As the Bahrain Center for Human Rights noted on Tuesday, the State Department “cited Sharif’s early release in June 2015 by royal pardon, after serving four years and three months, as a key example of Bahrain’s ‘meaningful progress’ on human rights reform that led to the partial resumption of arms sales that same month.”

After Sharif was re-arrested, less than two weeks later, the State expressed its “concern,” but made no mention of any concrete action against the gulf kingdom where the United States Navy’s Fifth Fleet is based.

Like the royal family that rules Bahrain, Sharif is a member of the country’s Sunni Muslim minority.

When pro-democracy protesters filled the streets of Bahrain in early 2011, the veteran campaigner against government corruption warned journalists not to fall for the monarchy’s attempts to discredit the peaceful movement as a violent sectarian uprising.

The religion of the protesters “does not matter,” Sharif said in a conversation with a reporter caught on video on February 17 of that year.

A good cause is a good cause — whether it’s a Shia, it’s a Christian, it’s a Jew, it’s a Hindu or whoever has the cause; people should support the cause.

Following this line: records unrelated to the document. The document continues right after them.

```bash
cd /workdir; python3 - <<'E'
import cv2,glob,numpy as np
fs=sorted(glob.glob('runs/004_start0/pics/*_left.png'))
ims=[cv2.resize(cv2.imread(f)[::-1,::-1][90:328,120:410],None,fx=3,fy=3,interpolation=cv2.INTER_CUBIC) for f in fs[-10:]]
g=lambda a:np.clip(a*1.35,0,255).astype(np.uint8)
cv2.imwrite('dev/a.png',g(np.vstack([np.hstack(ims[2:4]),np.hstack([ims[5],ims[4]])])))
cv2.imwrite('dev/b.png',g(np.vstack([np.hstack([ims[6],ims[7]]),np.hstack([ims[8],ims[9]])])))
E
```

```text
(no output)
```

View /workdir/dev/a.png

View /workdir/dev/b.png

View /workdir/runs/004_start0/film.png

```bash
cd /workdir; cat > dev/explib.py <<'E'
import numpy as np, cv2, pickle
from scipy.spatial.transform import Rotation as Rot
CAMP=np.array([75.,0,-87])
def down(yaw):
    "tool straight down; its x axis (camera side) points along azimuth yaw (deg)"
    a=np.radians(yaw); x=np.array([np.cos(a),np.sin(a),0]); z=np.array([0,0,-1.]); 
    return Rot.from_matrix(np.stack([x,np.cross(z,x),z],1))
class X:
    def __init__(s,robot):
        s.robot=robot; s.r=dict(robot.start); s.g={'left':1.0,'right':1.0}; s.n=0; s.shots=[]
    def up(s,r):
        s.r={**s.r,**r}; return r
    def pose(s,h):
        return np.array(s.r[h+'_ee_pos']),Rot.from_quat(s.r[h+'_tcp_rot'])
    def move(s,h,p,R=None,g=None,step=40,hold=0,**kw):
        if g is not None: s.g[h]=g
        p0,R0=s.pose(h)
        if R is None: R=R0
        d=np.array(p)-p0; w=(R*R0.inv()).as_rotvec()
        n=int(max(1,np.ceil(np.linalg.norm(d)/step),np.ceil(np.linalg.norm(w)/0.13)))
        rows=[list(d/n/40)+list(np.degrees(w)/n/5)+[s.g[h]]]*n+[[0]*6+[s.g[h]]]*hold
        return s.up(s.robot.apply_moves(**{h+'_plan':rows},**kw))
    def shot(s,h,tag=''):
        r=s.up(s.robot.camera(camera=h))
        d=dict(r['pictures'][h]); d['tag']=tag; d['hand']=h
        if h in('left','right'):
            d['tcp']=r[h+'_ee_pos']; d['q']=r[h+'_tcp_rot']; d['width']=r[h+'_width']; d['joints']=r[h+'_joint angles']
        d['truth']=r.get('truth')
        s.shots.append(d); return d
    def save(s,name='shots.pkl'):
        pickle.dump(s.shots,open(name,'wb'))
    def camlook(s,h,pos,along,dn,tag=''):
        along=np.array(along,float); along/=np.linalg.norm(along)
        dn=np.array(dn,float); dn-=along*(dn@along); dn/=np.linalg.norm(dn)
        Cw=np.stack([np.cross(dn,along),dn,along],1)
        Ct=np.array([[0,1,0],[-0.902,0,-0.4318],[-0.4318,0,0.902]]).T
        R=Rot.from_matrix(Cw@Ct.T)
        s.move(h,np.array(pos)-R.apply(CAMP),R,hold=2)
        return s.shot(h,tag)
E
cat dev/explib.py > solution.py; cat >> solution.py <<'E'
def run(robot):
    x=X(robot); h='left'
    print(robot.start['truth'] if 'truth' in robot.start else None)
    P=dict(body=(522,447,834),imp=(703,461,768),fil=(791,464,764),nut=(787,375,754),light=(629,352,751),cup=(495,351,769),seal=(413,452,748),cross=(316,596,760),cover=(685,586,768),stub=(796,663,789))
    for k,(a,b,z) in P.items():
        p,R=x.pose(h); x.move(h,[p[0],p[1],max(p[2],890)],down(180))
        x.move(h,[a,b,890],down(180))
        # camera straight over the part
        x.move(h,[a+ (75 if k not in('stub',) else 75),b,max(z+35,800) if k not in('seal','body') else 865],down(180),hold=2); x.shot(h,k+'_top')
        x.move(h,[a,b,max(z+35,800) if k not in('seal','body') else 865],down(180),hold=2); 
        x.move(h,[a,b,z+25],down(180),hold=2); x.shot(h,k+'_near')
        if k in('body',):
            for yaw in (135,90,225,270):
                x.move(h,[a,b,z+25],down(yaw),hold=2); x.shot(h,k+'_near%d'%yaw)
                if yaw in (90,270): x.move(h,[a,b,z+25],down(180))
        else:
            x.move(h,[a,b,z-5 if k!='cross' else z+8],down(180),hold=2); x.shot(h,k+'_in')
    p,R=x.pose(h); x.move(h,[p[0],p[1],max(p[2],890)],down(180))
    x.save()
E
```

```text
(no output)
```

The fact of the matter that we have more Shiites supporting the cause does not make the cause any weaker. People with more grievances in any place in the world will take to the streets first; others will follow. I don’t think we should insult the movement because there are a lot of Shiites and very few Sunnis, it does not matter. I am a Sunni, my wife is a Shiite, we are a society where Shia and Sunni live together. The government divided the society. And therefore somebody has to start something. If it is going to be the Shiites from the villages who start, so be it, the people will follow.

One day after this video was recorded, several protesters, marching with their hands in the air and chanting “Peaceful! Peaceful!” were gunned down by members of Bahrain’s security forces.